Communities of sphingophilous species are particularly common in wet, tropical habitats, where workers have been able to find guilds of more than 100 species of Sphingidae visiting more than 30 coexisting species of sphingophilous flowers. Although most of these moth species and their plants appear in tropical latitudes, a sandy desert community with many fewer species can also be serviced by hawkmoths of a few species. For example, in certain sandy localities of the Sonoran Desert, one may find hawkmoths working dense populations of evening primroses (Oenothera, Onagraceae) with desert lily (Hesperocallis undulata), cacti such as agria (Stenocereus gummosus), senita (Lophocereus schottii), and Peniocereus greggii, and species of several other plant families. It is unlikely that only one species is pollinating only one flower species, so there will be mixed pollen grains of many species on the insect. That notwithstanding, hawkmoths are credited as fairly reliable long-distance cross-pollinators because they are able to carry even small amounts of pollen to isolated, self-incompatible plants in tropical forests to produce fruits with viable seeds.

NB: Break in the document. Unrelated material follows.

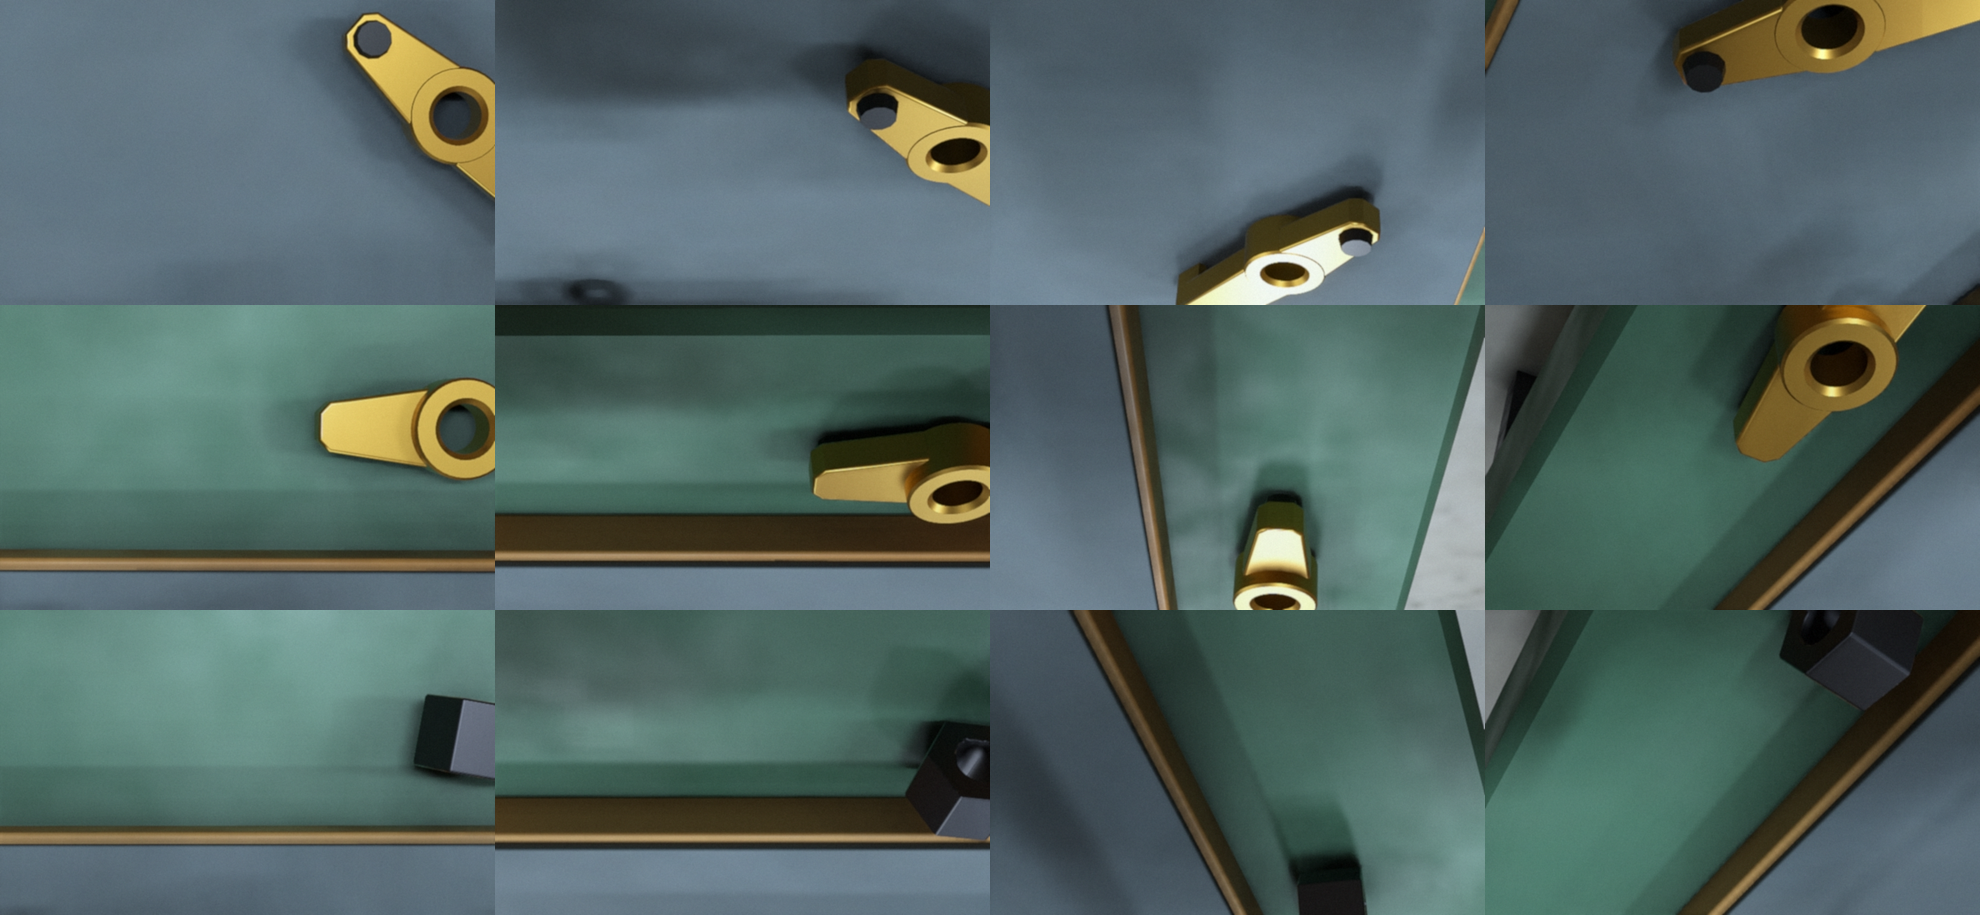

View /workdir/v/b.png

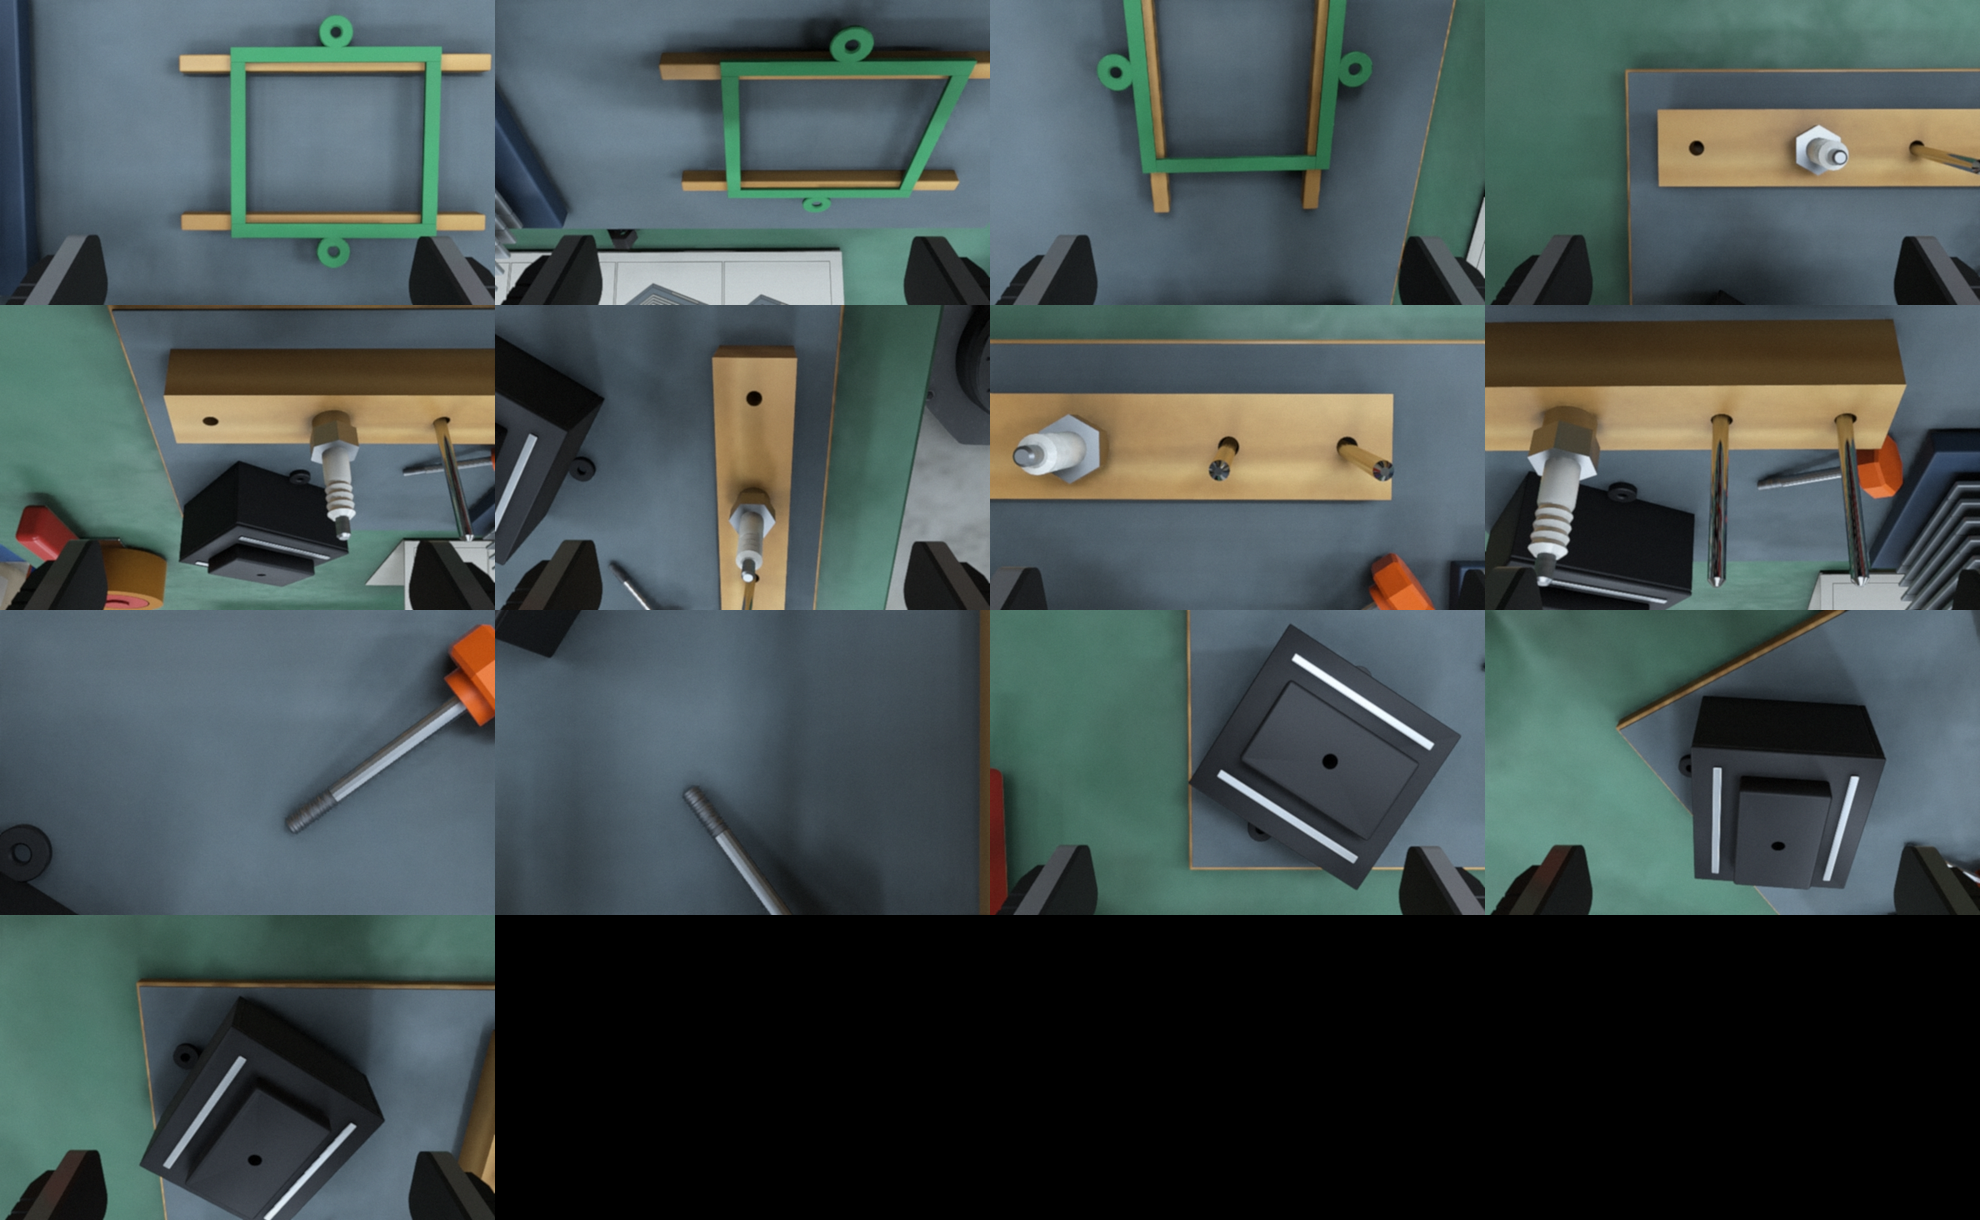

Sphingophilous flowers are largely unused by other classes of pollinators. These nocturnal flowers are unavailable to day-active pollinators until the next morning, and, in fact, bees of various types sometimes arrive during morning hours to accomplish an even higher level of pollination success. Most hawkmoth flowers are too flimsy and have too narrow a tube to permit bat visitation, and bats almost always prefer nectar that is rich in hexose (e.g., a monosaccharide like glucose), not the disaccharide sucrose. Probably because they lack pigmentation, butterflies generally do not recognize and visit hawkmoth flowers. Hummingbirds may feed on hawkmoth flowers during daylight hours, but their visits occur usually after hawkmoths have had a nighttime opportunity for pollination. Other families of moths, such as Noctuidae and Geometridae, include many plant pollinators, but these moths utilize different groups of flowers from those specialized for the Sphingidae. Hawkmoths, unlike hummingbirds, are nonterritorial and therefore are potentially able to transport pollen to a much wider area for greater gene flow.

Criticize moths for hiding in dark places or eating holes in your wool sweater, but still recognize that thousands of plant species depend on hawkmoths for successful seed production.